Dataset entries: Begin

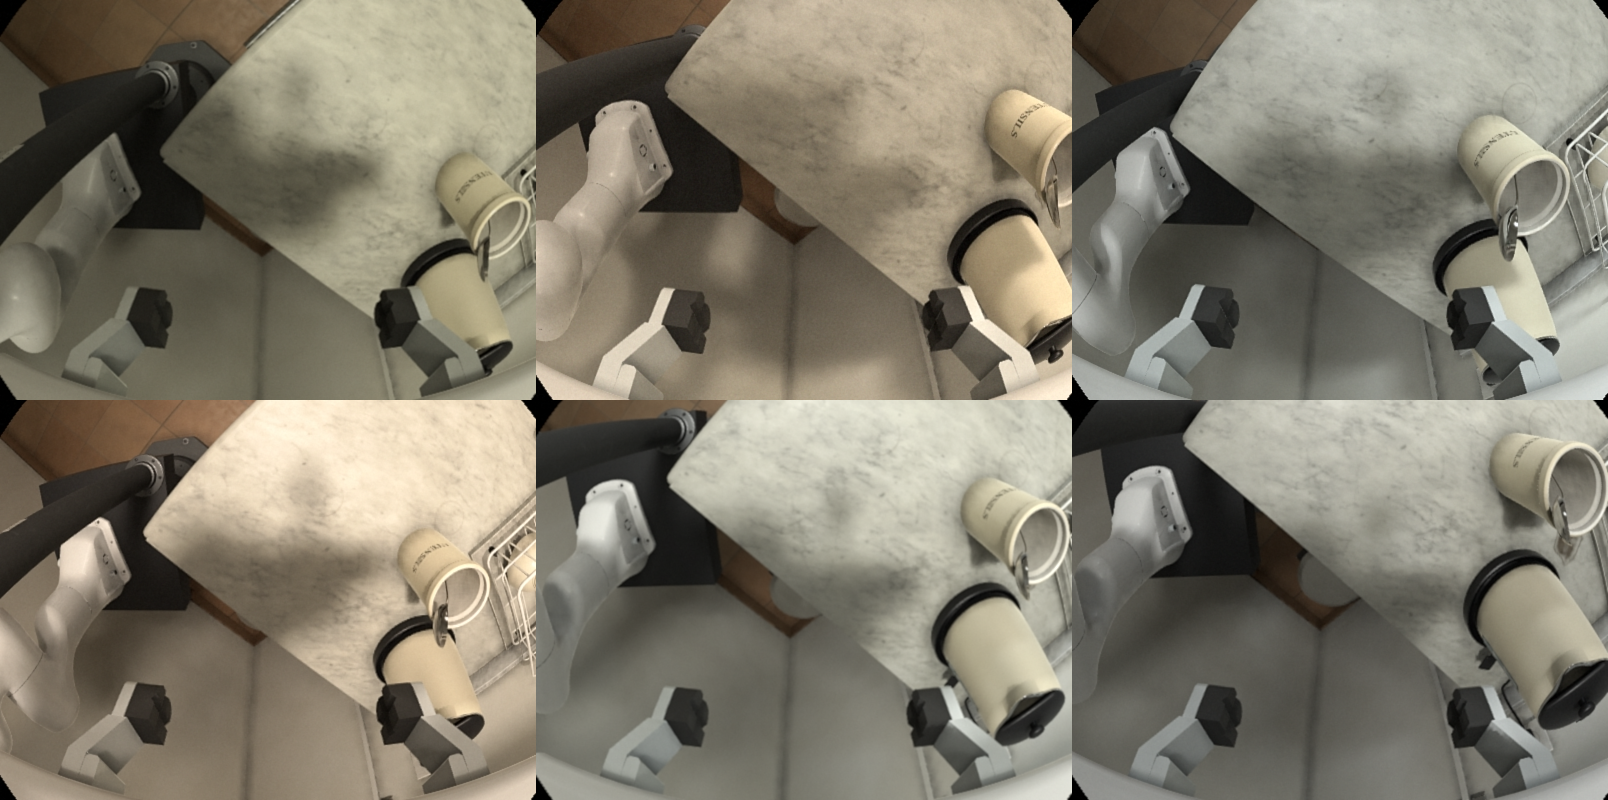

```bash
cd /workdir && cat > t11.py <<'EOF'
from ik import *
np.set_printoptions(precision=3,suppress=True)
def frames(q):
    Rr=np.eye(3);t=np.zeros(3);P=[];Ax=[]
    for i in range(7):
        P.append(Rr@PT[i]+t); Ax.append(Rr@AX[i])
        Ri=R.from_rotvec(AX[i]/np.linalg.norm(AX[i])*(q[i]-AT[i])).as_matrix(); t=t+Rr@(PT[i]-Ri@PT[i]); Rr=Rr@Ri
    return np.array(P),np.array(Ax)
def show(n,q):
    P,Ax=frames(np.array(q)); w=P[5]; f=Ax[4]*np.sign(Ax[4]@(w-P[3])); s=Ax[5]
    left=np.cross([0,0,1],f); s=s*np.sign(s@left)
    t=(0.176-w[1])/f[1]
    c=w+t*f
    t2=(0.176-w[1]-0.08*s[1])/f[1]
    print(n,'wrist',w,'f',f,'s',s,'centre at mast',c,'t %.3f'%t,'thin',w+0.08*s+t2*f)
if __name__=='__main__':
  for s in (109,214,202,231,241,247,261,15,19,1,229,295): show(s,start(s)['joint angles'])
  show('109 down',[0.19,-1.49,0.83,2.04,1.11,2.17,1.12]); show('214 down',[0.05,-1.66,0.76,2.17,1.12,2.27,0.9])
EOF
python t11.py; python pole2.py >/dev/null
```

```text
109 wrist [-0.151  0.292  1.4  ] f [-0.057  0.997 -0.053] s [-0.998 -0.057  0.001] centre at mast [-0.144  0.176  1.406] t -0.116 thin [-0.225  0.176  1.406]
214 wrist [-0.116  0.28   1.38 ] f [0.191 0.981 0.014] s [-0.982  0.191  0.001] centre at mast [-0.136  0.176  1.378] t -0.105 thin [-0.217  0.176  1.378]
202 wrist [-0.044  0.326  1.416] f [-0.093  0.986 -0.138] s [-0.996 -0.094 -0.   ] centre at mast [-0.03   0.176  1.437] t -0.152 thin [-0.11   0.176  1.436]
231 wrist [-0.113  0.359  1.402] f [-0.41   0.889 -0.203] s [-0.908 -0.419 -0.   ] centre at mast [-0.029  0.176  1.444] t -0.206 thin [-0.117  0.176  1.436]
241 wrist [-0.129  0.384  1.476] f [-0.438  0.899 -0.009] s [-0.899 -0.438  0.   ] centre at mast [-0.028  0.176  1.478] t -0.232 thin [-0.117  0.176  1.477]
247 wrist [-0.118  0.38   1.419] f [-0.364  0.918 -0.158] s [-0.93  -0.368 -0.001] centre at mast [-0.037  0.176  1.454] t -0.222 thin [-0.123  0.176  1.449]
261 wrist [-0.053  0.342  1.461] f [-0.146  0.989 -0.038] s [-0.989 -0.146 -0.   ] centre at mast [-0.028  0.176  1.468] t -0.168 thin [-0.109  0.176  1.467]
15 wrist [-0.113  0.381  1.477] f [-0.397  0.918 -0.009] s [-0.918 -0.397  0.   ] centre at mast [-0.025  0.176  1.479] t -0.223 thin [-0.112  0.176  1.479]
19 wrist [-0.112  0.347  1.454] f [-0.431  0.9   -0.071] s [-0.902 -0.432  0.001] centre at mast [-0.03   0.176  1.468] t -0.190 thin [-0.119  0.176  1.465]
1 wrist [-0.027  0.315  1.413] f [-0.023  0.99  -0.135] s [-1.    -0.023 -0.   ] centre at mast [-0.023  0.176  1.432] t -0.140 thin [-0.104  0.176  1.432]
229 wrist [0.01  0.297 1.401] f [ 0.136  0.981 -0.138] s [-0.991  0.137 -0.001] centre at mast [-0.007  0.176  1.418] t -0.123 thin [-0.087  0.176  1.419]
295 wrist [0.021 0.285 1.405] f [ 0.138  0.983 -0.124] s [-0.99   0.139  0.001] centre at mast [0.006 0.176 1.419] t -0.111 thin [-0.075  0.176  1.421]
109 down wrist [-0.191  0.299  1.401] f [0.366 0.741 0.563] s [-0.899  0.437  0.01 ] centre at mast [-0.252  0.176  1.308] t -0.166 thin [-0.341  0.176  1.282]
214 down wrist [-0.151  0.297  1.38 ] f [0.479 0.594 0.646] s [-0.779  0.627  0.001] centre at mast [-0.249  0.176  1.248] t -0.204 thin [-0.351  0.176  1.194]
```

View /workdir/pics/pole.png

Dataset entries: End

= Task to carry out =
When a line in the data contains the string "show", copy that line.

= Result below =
def show(n,q):
  for s in (109,214,202,231,241,247,261,15,19,1,229,295): show(s,start(s)['joint angles'])
  show('109 down',[0.19,-1.49,0.83,2.04,1.11,2.17,1.12]); show('214 down',[0.05,-1.66,0.76,2.17,1.12,2.27,0.9])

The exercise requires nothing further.